Let us look at this spend analysis example to understand the concept better.

Suppose Panther, a t-shirt manufacturing company, placed part orders with over a hundred vendors. Its spend analysis process aggregated the spend data from every source, cleansed the data for errors, and centralized it in a database.

The process grouped all purchases and categorized the suppliers by their holding companies. Then, the company analyzed the data to spot outliers and trends. The analysis involved comparing the purchase order terms, quantities, and prices of stock bought from competing vendors. By conducting the analysis, Panther’s procurement team found that most of the suppliers were subsidiaries of the same parent company. So, they realized there was an opportunity to renegotiate the payment terms with the holding company to get higher discounts based on the overall purchasing volume.

Nevertheless, the negotiations were unsuccessful. As a result, Panther chose other vendors identified during the analysis.  


Let us look at the advantages of spend analysis:

  • Supports Benchmarking: This analysis helps businesses get a clear idea of their costs. Additionally, this allows them to compare their performance with their peers to determine what they must improve.
  • Better Forecasting: Spend analysis offers baseline data that allows businesses to project future expenditures more accurately. Moreover, the data helps organizations prepare better plans for the long term.
  • Lowers Cost Of Procurement: It helps spot the areas for process improvement and cost reduction, allowing businesses to minimize the expenses associated with procuring goods.
  • Increases Efficiency: The knowledge acquired from the analysis of spend data enables the procurement groups to become more efficient and productive.
  • Minimizes Maverick Spending: This analysis can highlight the cases where employees purchase from unapproved suppliers. In many cases, maverick spending increases costs as negotiated contract pricing does not form the basis of such purchases.

Lastly, spend analysis improves supplier relationships, which allows companies to benefit from favorable payment terms and volume discounts.
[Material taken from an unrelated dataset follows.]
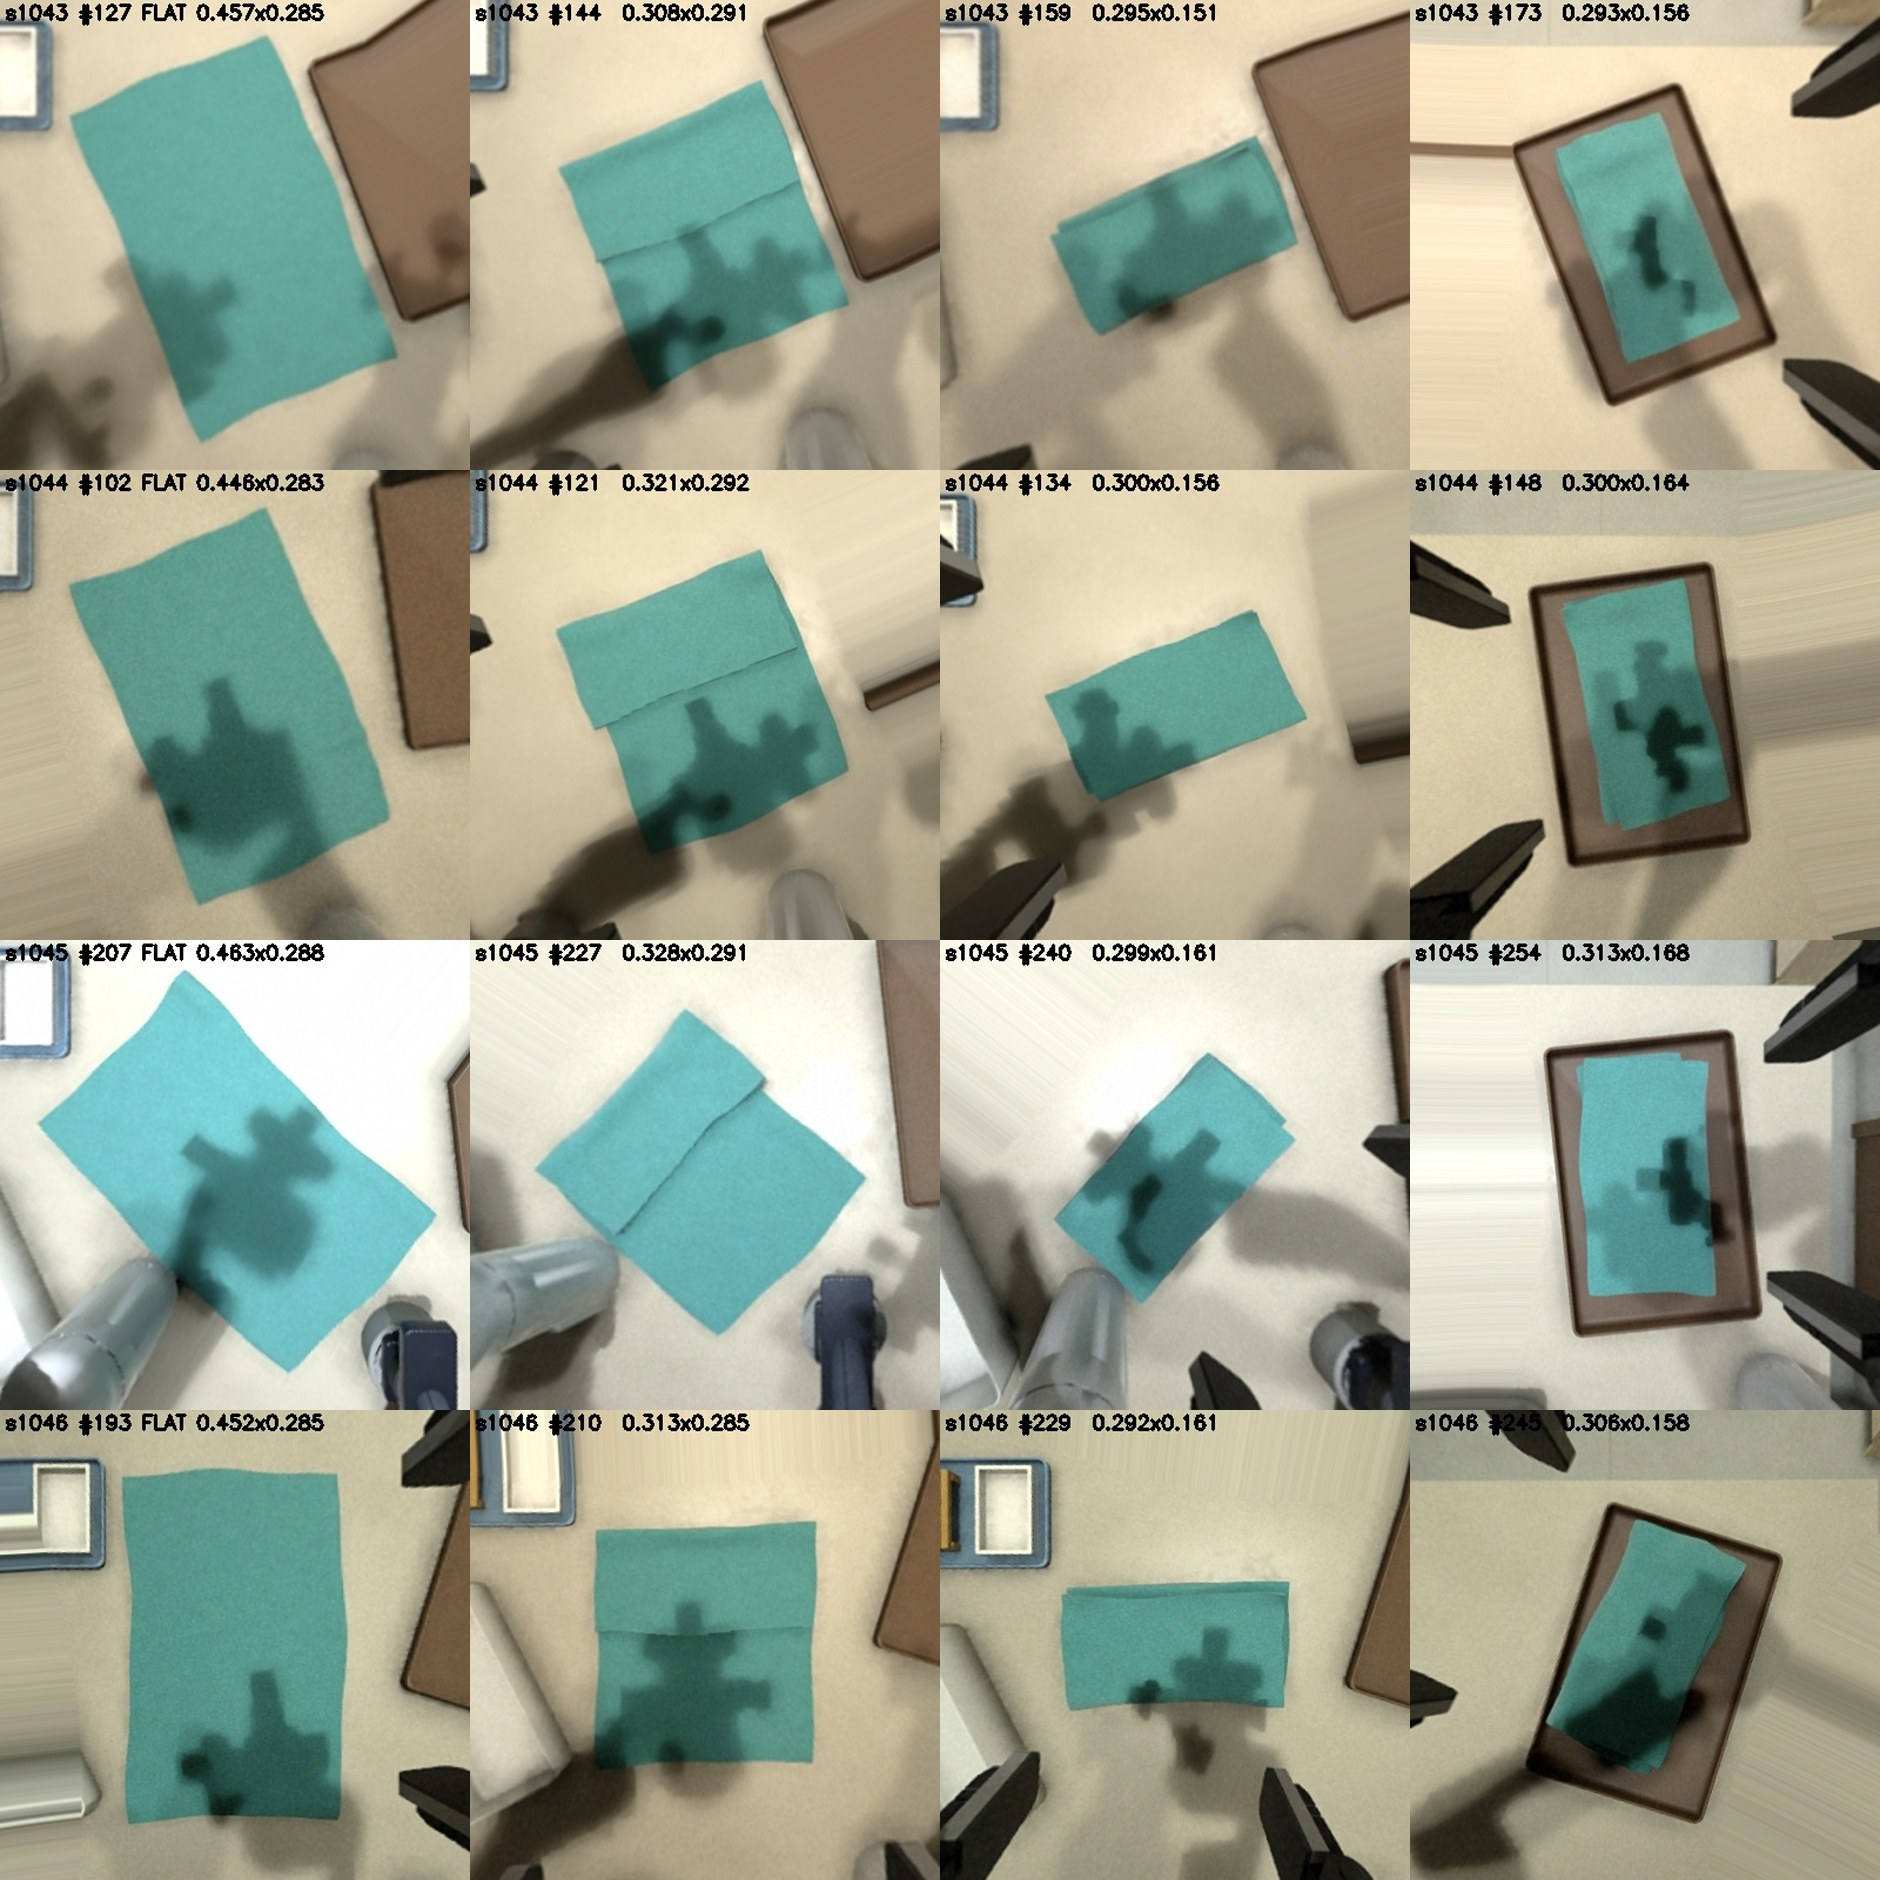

Frequently Asked Questions (FAQs)

What is Ariba spend analysis?

Ariba Spend Analysis categorizes and enriches an organization’s spend data using market intelligence. It offers advanced analytics to help businesses comprehend their spend by purchaser, part, supplier, and category to deliver strategic value and drive savings.

What is the conclusion of spend analysis?

If companies conduct this type of analysis efficiently, it can improve savings and better spend visibility. In addition, an organization’s procurement team can utilize this tool to engage with its shareholders in a fact or data-based fashion.

What are the challenges of spend analysis?

The process has its limitations. The conventional approach to cleansing the spend data for errors is time-consuming and can lead to inconsistencies. Moreover, manual data may contain inconsistencies, currency variations, and typos, which could mislead procurement teams into making wrong decisions.

Why is spend analysis important?

It offers insight into a company’s expenditures and procurement activities, revealing opportunities to reduce the cost of procuring goods and services.